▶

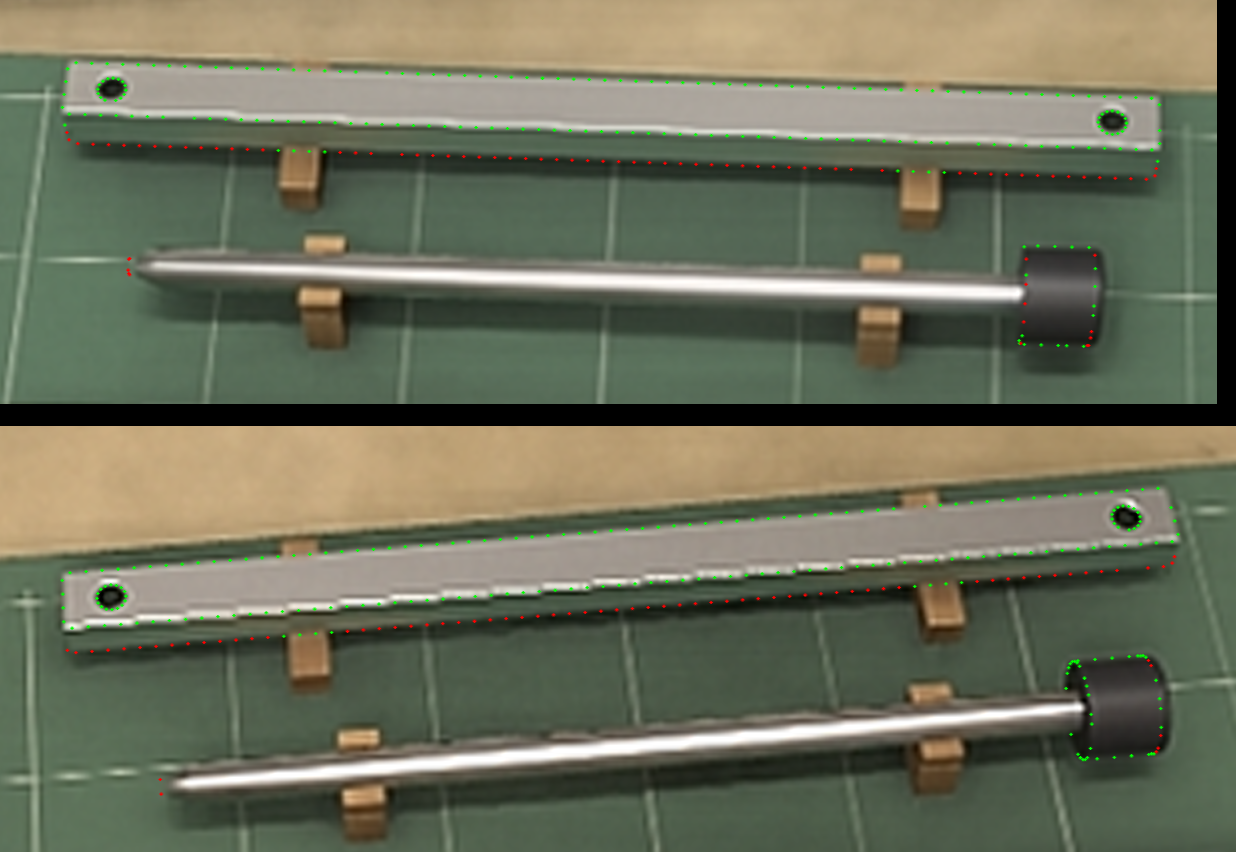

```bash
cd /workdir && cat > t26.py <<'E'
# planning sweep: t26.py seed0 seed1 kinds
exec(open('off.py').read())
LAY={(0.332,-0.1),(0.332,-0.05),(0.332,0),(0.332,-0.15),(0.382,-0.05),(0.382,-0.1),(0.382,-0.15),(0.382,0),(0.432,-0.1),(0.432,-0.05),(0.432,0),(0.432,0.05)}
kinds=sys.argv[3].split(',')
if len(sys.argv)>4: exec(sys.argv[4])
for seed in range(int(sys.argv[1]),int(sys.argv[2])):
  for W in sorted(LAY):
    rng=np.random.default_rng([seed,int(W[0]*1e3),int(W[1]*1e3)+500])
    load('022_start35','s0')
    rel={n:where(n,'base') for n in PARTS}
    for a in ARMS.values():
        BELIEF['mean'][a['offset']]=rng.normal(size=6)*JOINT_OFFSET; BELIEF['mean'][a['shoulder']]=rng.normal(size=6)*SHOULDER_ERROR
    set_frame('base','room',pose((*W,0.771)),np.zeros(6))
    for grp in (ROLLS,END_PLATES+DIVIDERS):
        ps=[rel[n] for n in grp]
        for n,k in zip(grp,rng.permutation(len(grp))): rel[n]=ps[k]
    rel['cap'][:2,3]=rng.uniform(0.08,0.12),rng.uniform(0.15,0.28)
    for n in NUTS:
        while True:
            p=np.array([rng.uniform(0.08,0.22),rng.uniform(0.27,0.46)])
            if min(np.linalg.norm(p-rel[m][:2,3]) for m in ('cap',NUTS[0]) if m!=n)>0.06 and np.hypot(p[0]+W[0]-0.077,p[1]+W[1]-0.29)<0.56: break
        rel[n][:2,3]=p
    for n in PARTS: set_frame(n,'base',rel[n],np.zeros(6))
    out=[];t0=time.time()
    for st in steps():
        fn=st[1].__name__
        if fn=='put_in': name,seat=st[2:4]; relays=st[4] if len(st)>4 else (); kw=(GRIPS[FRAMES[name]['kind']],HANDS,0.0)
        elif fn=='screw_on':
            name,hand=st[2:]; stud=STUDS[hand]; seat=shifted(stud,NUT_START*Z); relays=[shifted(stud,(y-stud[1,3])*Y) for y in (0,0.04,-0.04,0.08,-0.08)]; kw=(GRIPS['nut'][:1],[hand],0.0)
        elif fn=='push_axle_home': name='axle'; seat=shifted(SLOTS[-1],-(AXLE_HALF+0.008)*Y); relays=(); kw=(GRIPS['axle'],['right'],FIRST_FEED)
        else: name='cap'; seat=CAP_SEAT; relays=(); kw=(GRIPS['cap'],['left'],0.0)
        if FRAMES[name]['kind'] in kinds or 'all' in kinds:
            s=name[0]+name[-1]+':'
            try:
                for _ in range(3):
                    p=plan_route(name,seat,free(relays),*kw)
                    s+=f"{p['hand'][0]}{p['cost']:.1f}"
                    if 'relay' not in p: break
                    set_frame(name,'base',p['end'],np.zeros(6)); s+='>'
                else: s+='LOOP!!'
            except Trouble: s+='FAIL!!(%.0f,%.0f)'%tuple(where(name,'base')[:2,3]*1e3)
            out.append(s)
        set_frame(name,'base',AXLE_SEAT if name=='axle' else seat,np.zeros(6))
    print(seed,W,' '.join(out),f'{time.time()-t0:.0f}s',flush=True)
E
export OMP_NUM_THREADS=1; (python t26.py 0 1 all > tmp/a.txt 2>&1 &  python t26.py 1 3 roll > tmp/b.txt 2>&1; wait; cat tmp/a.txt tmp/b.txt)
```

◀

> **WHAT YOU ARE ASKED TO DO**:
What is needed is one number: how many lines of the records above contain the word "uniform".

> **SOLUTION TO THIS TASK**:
2